De tweede ring hing als een ogenschijnlijk balkon boven de eerste ring.  Deze constructie van de tweede ring stond compleet vrij van de rest van het stadion. Beide ringen waren slechts door een dunne vliesgevel met elkaar verbonden. Daardoor leek het alsof de bovenste ring boven de onderste zweefde. Jan Brinkman en Leendert van der Vlugt stond nog meer te doen. Met het ontwerp wilden zij de wedstrijdsfeer binnen het stadion met de aangrenzende omgeving verbinden. Zodat je buiten een glimp op kon vangen van de sfeer die in Stadion Feyenoord heerste. 

Daglicht door trappenhuizen buiten het stadion

Om die reden was het belangrijk dat het licht van alle kanten het stadion in kon. Daarom werden de trappenhuizen buiten het stadion gezet. Terwijl de trappen van de eerste- en tweede ring om elkaar heen werden gevlochten. Het stadion als geheel werd omkleed met een vliesgevel. In het gebouwontwerp waren alleen de fundering, heipalen en vloeren van beton. De vloeren werden met maar 7 centimeter extreem dun uitgevoerd.  
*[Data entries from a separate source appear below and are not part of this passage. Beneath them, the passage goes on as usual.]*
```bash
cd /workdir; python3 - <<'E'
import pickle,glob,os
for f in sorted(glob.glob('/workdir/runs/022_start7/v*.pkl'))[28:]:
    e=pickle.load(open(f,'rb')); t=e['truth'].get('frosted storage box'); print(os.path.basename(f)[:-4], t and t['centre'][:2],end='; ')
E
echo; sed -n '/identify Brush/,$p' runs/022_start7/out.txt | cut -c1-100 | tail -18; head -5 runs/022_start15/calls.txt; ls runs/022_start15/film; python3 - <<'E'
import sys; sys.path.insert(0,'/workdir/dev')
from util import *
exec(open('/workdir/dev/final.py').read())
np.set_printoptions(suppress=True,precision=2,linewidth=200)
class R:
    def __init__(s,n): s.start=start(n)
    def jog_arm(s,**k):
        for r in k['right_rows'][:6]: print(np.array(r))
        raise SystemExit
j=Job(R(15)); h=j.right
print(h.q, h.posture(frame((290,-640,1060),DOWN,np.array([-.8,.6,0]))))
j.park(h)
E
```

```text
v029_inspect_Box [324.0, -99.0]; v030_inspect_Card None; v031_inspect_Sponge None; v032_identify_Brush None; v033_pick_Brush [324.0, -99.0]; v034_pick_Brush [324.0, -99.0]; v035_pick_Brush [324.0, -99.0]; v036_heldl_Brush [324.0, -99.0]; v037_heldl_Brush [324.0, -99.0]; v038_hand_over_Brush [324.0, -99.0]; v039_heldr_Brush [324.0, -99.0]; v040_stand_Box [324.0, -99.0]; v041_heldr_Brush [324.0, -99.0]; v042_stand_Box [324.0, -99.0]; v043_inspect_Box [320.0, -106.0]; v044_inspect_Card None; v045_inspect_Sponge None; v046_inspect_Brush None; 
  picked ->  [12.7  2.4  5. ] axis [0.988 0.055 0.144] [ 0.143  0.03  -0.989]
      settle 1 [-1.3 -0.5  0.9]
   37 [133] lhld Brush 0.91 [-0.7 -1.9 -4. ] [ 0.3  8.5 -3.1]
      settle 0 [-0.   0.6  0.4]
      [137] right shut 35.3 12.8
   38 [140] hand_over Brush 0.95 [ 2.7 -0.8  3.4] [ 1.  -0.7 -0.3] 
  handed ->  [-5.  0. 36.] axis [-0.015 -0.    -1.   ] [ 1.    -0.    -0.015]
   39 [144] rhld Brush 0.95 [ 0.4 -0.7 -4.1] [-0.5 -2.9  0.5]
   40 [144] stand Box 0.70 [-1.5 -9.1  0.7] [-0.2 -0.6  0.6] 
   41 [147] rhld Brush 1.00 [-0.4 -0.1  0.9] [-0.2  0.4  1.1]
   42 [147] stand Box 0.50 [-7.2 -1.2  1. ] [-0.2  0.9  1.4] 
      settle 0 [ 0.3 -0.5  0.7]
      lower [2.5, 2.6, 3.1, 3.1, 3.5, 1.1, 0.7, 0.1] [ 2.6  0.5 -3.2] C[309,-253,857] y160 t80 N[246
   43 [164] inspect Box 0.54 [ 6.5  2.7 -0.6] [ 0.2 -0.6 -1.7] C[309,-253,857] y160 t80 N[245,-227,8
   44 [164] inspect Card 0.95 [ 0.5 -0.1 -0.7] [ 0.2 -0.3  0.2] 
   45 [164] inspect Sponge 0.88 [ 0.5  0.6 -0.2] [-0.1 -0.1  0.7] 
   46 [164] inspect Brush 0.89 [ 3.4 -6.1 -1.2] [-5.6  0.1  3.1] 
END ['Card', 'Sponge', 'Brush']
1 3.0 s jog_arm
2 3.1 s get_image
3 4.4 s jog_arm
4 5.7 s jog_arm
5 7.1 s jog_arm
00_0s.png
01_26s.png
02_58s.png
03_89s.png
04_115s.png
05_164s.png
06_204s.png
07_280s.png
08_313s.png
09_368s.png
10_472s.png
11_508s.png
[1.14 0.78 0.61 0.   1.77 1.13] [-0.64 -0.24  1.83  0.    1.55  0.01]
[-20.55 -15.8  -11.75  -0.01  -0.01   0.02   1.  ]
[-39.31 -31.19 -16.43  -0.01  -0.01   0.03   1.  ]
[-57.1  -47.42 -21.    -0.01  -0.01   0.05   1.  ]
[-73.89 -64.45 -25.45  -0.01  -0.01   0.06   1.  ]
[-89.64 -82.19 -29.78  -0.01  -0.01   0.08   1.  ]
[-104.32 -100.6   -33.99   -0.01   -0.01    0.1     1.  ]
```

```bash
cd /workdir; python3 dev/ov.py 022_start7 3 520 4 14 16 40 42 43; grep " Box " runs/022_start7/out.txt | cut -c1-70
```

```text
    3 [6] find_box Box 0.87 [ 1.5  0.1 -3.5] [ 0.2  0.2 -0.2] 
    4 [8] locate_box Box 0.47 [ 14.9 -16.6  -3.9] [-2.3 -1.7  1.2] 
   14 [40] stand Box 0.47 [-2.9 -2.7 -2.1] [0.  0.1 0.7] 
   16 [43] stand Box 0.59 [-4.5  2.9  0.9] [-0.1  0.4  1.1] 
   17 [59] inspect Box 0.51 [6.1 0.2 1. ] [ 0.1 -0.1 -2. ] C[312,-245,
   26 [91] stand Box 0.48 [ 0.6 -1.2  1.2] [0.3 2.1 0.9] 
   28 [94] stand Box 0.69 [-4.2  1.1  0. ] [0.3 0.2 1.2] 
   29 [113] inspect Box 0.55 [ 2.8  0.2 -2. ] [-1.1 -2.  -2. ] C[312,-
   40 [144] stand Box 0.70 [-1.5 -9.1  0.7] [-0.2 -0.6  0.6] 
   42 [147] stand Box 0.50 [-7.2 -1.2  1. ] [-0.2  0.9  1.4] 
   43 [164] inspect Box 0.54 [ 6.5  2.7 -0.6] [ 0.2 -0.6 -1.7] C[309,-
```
Nieuwe torens als lichtbakens

Uiteindelijk zag Van Der Vlugt het stadion nooit opengaan; hij overleed in 1936. Zijn compagnon Brinkman ging verder met Jo van den Broek. Later voegde Jaap Bakema zich bij het gezelschap, kort daarop kwam Jan Brinkman te overleiden. In de decennia daarna zou het gebouw diverse metamorfoses ondergaan. Jo van den Broek en Jaap Bakema namen die aanpassingen voor hun rekening. In 1957 plaatsten zij de vier gigantische torens die het stadion van licht voorzien. Het ontwerp van deze lichtbakens benadrukt de horizontale lijn van De Kuip. Als ze branden, weet je dat Feyenoord speelt.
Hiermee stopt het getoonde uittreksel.